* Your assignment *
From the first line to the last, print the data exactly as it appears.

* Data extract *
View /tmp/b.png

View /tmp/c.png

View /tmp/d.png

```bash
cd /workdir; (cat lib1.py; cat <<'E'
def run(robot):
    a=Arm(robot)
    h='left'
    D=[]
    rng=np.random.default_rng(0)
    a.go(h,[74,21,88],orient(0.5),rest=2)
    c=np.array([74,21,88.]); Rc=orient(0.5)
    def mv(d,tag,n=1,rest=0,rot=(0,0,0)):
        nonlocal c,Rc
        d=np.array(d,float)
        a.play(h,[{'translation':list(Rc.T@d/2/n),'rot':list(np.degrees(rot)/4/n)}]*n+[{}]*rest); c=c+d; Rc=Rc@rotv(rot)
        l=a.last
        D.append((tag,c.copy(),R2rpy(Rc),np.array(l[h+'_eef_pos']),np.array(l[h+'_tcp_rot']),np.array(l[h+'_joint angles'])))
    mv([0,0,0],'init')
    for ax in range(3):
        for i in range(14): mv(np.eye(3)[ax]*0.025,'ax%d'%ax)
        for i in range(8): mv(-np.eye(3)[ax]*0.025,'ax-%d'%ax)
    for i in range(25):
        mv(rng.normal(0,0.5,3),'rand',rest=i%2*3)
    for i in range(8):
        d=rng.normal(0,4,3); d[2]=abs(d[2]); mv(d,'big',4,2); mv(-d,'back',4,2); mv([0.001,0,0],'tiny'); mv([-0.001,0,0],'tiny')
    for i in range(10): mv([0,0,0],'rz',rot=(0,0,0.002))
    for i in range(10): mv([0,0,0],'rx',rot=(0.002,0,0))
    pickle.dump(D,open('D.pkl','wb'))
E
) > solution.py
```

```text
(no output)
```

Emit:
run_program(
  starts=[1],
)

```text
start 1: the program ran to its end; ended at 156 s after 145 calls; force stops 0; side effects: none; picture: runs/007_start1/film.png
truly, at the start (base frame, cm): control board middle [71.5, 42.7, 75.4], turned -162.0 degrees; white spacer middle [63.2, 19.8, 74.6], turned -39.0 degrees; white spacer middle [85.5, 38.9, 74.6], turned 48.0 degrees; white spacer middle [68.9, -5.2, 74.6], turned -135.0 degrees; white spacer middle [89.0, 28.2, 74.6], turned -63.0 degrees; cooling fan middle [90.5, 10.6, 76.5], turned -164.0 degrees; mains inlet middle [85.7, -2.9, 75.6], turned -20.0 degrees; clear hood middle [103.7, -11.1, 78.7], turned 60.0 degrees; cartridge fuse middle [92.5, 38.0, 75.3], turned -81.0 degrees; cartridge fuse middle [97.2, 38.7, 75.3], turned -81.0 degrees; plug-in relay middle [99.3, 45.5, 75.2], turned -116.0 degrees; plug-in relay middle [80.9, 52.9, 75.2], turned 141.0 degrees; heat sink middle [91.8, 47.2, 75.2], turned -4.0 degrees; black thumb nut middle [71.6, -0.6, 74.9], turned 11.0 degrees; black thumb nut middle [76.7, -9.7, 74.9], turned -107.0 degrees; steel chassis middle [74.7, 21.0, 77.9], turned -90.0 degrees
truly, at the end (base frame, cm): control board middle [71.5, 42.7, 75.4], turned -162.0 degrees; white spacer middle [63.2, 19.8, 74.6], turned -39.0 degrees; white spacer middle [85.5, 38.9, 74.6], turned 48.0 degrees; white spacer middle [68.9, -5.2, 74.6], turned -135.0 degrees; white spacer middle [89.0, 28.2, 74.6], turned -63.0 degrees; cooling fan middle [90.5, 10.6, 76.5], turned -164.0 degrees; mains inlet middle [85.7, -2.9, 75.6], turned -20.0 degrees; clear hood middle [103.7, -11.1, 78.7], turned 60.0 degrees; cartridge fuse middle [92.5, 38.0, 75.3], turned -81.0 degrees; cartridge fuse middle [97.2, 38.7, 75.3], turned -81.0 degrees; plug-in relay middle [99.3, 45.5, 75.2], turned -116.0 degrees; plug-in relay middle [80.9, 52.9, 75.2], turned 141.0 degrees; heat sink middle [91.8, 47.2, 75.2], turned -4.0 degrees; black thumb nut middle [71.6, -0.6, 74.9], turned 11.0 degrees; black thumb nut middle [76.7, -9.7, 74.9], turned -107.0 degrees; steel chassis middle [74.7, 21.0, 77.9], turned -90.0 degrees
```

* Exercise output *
View /tmp/b.png

View /tmp/c.png

View /tmp/d.png

```bash
cd /workdir; (cat lib1.py; cat <<'E'
def run(robot):
    a=Arm(robot)
    h='left'
    D=[]
    rng=np.random.default_rng(0)
    a.go(h,[74,21,88],orient(0.5),rest=2)
    c=np.array([74,21,88.]); Rc=orient(0.5)
    def mv(d,tag,n=1,rest=0,rot=(0,0,0)):
        nonlocal c,Rc
        d=np.array(d,float)
        a.play(h,[{'translation':list(Rc.T@d/2/n),'rot':list(np.degrees(rot)/4/n)}]*n+[{}]*rest); c=c+d; Rc=Rc@rotv(rot)
        l=a.last
        D.append((tag,c.copy(),R2rpy(Rc),np.array(l[h+'_eef_pos']),np.array(l[h+'_tcp_rot']),np.array(l[h+'_joint angles'])))
    mv([0,0,0],'init')
    for ax in range(3):
        for i in range(14): mv(np.eye(3)[ax]*0.025,'ax%d'%ax)
        for i in range(8): mv(-np.eye(3)[ax]*0.025,'ax-%d'%ax)
    for i in range(25):
        mv(rng.normal(0,0.5,3),'rand',rest=i%2*3)
    for i in range(8):
        d=rng.normal(0,4,3); d[2]=abs(d[2]); mv(d,'big',4,2); mv(-d,'back',4,2); mv([0.001,0,0],'tiny'); mv([-0.001,0,0],'tiny')
    for i in range(10): mv([0,0,0],'rz',rot=(0,0,0.002))
    for i in range(10): mv([0,0,0],'rx',rot=(0.002,0,0))
    pickle.dump(D,open('D.pkl','wb'))
E
) > solution.py
```

```text
(no output)
```

Emit:
run_program(
  starts=[1],
)

```text
start 1: the program ran to its end; ended at 156 s after 145 calls; force stops 0; side effects: none; picture: runs/007_start1/film.png
truly, at the start (base frame, cm): control board middle [71.5, 42.7, 75.4], turned -162.0 degrees; white spacer middle [63.2, 19.8, 74.6], turned -39.0 degrees; white spacer middle [85.5, 38.9, 74.6], turned 48.0 degrees; white spacer middle [68.9, -5.2, 74.6], turned -135.0 degrees; white spacer middle [89.0, 28.2, 74.6], turned -63.0 degrees; cooling fan middle [90.5, 10.6, 76.5], turned -164.0 degrees; mains inlet middle [85.7, -2.9, 75.6], turned -20.0 degrees; clear hood middle [103.7, -11.1, 78.7], turned 60.0 degrees; cartridge fuse middle [92.5, 38.0, 75.3], turned -81.0 degrees; cartridge fuse middle [97.2, 38.7, 75.3], turned -81.0 degrees; plug-in relay middle [99.3, 45.5, 75.2], turned -116.0 degrees; plug-in relay middle [80.9, 52.9, 75.2], turned 141.0 degrees; heat sink middle [91.8, 47.2, 75.2], turned -4.0 degrees; black thumb nut middle [71.6, -0.6, 74.9], turned 11.0 degrees; black thumb nut middle [76.7, -9.7, 74.9], turned -107.0 degrees; steel chassis middle [74.7, 21.0, 77.9], turned -90.0 degrees
truly, at the end (base frame, cm): control board middle [71.5, 42.7, 75.4], turned -162.0 degrees; white spacer middle [63.2, 19.8, 74.6], turned -39.0 degrees; white spacer middle [85.5, 38.9, 74.6], turned 48.0 degrees; white spacer middle [68.9, -5.2, 74.6], turned -135.0 degrees; white spacer middle [89.0, 28.2, 74.6], turned -63.0 degrees; cooling fan middle [90.5, 10.6, 76.5], turned -164.0 degrees; mains inlet middle [85.7, -2.9, 75.6], turned -20.0 degrees; clear hood middle [103.7, -11.1, 78.7], turned 60.0 degrees; cartridge fuse middle [92.5, 38.0, 75.3], turned -81.0 degrees; cartridge fuse middle [97.2, 38.7, 75.3], turned -81.0 degrees; plug-in relay middle [99.3, 45.5, 75.2], turned -116.0 degrees; plug-in relay middle [80.9, 52.9, 75.2], turned 141.0 degrees; heat sink middle [91.8, 47.2, 75.2], turned -4.0 degrees; black thumb nut middle [71.6, -0.6, 74.9], turned 11.0 degrees; black thumb nut middle [76.7, -9.7, 74.9], turned -107.0 degrees; steel chassis middle [74.7, 21.0, 77.9], turned -90.0 degrees
```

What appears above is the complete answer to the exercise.